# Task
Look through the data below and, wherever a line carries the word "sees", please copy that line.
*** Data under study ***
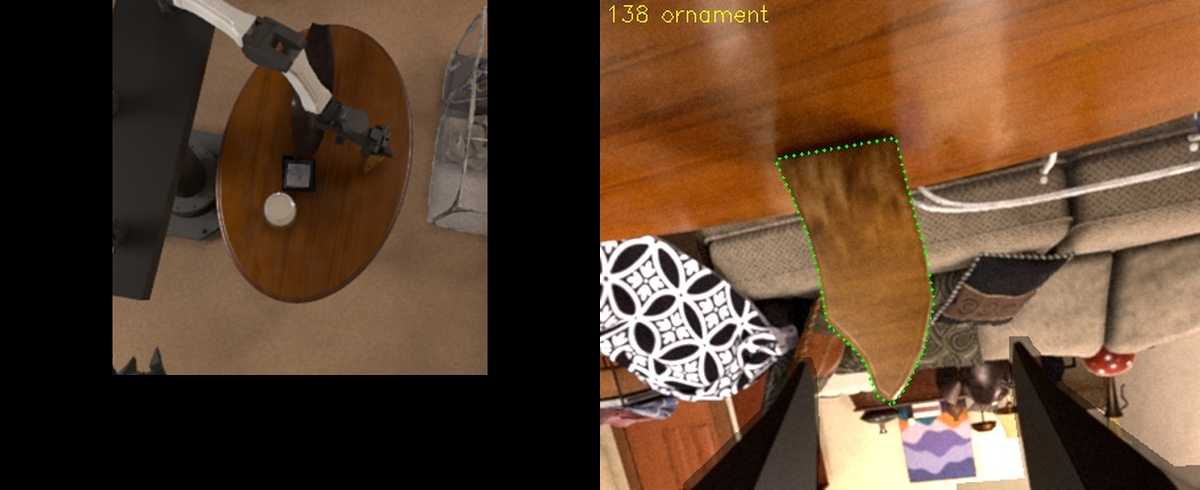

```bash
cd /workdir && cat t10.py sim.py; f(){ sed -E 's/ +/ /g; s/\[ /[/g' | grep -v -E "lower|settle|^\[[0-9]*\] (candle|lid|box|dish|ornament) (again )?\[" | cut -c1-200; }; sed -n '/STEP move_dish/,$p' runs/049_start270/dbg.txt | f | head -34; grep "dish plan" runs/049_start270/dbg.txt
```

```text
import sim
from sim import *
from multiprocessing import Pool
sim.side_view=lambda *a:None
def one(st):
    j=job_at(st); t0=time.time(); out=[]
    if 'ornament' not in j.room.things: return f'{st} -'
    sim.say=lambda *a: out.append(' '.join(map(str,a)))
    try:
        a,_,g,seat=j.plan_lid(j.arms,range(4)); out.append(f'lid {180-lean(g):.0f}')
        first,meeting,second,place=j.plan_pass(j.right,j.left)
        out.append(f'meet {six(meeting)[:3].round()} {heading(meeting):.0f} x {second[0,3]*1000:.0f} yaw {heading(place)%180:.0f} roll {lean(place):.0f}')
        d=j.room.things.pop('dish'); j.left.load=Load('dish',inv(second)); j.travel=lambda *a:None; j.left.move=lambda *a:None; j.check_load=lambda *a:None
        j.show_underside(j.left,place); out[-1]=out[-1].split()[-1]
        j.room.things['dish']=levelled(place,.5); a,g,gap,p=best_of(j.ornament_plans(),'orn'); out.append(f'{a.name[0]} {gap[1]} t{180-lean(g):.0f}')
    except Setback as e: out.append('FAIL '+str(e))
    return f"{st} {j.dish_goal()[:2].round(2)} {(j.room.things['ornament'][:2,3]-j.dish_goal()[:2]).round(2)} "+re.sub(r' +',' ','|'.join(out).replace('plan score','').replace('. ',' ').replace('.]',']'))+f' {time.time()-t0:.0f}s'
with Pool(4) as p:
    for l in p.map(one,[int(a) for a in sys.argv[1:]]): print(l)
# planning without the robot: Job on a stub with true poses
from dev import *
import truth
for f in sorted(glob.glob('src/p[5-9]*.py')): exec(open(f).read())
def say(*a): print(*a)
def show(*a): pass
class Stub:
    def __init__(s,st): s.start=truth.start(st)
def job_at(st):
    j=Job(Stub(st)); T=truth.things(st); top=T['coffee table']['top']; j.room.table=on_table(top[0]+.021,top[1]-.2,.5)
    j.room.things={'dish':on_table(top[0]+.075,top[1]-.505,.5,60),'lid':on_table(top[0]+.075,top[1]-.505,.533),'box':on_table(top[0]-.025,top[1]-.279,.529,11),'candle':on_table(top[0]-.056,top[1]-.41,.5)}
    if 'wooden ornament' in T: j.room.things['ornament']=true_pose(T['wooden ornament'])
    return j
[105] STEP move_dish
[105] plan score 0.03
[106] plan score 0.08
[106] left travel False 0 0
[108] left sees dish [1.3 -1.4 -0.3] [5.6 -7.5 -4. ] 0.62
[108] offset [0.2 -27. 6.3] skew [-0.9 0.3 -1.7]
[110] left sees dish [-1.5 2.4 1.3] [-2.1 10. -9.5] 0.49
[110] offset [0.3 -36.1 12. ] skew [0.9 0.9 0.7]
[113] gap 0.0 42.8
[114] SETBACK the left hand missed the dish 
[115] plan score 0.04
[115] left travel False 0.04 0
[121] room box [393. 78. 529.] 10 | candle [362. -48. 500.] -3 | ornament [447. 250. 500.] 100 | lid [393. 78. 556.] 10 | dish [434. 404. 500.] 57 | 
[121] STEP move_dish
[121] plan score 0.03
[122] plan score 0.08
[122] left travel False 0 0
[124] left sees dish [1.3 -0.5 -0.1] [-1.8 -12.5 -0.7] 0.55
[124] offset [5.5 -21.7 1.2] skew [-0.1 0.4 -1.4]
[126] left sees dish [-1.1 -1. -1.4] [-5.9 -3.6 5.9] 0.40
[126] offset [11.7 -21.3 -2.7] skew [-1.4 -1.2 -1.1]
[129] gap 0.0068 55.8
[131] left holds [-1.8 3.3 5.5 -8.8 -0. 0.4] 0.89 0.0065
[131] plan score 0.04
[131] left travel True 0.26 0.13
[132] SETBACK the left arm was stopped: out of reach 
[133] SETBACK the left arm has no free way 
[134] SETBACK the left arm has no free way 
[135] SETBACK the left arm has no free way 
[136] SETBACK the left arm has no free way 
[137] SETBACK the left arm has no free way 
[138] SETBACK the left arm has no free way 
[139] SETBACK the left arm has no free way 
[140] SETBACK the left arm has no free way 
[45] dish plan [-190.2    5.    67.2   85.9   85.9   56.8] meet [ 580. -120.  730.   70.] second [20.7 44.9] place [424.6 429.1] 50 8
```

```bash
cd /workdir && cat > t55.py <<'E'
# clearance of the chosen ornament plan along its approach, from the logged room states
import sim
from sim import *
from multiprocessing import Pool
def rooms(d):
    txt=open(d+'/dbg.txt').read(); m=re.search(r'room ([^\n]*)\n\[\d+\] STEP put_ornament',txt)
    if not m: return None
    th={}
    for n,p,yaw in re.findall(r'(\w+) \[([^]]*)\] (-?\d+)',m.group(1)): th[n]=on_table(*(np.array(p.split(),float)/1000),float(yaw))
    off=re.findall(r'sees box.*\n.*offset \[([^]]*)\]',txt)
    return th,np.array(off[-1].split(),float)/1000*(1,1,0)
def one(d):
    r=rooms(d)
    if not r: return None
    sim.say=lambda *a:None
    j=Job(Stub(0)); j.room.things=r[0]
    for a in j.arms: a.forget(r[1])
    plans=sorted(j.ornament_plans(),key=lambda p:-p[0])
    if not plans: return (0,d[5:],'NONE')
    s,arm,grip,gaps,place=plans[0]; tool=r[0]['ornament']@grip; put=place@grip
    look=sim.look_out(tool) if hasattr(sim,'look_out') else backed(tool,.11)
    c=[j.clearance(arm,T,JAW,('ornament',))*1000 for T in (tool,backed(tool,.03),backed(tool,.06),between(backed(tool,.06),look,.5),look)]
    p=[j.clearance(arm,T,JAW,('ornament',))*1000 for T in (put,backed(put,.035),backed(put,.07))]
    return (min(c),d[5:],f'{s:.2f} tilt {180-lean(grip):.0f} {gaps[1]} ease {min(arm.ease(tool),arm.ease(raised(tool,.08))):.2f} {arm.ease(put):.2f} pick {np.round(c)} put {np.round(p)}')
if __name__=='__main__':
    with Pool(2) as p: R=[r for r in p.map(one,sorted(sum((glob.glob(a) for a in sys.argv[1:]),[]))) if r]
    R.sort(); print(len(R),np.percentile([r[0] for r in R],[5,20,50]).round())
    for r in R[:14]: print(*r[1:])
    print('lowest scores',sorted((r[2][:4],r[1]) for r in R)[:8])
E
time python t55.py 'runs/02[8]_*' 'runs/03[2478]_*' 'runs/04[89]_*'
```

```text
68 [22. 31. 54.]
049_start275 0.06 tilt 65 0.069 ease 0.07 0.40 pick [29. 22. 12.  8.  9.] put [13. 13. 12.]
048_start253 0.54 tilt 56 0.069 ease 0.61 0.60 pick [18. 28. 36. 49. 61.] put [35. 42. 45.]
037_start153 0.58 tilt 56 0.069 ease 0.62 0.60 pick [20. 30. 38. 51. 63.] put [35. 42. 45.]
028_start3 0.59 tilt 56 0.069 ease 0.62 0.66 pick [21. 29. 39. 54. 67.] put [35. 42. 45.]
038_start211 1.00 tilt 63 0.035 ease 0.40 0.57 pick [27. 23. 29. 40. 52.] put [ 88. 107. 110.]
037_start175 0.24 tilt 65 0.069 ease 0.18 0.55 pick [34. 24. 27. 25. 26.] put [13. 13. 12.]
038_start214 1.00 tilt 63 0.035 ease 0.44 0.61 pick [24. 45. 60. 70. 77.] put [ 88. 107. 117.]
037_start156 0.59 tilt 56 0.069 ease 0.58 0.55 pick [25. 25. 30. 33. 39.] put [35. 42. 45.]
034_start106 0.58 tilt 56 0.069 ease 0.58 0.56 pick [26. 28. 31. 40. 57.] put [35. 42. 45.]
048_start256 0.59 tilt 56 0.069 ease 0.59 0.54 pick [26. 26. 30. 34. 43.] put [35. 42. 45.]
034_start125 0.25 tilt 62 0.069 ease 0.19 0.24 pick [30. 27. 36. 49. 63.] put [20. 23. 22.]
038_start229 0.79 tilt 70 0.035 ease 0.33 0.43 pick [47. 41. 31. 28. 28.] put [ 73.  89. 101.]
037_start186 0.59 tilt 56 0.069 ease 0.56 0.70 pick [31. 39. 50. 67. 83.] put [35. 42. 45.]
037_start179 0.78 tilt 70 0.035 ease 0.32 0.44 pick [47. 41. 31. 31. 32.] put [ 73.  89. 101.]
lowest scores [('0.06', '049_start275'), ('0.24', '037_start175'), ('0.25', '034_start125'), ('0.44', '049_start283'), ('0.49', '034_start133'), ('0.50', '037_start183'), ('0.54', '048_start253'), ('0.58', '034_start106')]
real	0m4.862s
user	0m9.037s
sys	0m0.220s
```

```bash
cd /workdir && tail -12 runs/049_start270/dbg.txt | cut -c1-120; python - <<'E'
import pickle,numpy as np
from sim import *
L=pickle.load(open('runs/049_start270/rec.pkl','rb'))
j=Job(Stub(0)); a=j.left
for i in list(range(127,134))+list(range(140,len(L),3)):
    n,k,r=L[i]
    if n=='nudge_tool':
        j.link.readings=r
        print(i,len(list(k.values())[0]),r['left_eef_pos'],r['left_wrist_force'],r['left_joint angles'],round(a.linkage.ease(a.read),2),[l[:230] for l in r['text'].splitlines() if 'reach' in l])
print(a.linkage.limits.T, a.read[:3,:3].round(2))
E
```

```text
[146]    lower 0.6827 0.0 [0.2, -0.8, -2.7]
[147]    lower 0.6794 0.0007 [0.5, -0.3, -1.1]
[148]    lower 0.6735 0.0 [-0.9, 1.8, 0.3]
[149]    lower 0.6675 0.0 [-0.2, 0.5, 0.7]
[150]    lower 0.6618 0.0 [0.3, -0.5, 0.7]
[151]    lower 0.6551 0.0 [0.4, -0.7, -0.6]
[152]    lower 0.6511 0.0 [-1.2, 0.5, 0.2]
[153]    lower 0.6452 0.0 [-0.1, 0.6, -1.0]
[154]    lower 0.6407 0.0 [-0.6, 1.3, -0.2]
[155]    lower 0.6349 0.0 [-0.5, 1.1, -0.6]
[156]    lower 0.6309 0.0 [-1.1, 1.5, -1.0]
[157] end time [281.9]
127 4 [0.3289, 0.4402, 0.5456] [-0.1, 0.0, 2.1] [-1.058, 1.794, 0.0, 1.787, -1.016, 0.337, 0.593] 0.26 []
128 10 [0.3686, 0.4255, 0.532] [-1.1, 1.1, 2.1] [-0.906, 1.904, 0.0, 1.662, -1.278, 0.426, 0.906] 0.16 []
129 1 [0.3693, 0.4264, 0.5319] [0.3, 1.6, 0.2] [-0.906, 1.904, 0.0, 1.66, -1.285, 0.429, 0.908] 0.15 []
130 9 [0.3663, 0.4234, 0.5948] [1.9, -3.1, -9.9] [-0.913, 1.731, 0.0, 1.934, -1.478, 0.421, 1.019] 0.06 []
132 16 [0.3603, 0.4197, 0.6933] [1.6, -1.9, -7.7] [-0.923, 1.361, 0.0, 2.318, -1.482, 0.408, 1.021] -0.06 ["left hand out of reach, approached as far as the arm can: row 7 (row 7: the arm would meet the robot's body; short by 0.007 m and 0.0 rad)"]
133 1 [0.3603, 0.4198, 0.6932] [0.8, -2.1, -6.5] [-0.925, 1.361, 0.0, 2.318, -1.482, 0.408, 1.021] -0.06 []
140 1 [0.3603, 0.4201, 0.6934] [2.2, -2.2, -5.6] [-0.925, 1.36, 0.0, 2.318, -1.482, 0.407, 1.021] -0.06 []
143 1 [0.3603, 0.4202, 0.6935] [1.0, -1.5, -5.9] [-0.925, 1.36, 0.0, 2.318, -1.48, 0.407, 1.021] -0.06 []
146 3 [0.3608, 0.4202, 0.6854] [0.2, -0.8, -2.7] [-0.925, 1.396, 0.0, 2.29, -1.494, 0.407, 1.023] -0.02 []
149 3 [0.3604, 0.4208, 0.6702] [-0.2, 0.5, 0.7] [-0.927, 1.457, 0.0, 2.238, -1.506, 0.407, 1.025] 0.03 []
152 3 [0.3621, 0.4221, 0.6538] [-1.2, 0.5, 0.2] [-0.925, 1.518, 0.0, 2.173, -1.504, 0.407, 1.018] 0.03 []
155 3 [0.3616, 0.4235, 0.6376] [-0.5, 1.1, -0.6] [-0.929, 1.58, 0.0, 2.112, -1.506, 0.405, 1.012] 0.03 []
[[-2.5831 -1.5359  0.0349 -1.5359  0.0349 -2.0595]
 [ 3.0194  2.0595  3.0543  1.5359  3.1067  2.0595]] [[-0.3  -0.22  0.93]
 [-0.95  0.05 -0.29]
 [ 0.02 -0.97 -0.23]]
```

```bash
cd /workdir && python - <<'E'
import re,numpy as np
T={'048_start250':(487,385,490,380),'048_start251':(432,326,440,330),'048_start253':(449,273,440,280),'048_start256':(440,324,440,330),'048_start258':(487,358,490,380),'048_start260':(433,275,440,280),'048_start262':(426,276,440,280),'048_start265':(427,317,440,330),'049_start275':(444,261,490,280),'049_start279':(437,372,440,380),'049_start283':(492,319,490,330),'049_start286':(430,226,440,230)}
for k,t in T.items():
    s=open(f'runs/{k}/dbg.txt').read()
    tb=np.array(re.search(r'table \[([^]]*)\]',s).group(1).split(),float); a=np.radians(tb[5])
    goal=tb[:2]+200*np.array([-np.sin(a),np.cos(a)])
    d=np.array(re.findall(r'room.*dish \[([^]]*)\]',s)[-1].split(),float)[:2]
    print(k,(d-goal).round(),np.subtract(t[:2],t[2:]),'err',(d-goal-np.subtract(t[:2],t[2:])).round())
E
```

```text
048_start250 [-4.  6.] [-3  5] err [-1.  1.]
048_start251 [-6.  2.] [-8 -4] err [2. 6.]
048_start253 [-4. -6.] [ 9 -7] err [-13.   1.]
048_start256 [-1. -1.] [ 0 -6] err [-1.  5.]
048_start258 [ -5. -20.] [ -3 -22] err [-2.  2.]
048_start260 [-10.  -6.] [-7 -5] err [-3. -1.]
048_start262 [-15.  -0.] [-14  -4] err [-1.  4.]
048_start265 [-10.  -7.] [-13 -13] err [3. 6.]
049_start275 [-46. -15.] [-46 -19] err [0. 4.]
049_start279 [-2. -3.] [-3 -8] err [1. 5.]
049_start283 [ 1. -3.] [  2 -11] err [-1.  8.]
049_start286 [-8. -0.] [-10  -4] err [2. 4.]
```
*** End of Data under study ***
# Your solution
[108] left sees dish [1.3 -1.4 -0.3] [5.6 -7.5 -4. ] 0.62
[110] left sees dish [-1.5 2.4 1.3] [-2.1 10. -9.5] 0.49
[124] left sees dish [1.3 -0.5 -0.1] [-1.8 -12.5 -0.7] 0.55
[126] left sees dish [-1.1 -1. -1.4] [-5.9 -3.6 5.9] 0.40
    off=re.findall(r'sees box.*\n.*offset \[([^]]*)\]',txt)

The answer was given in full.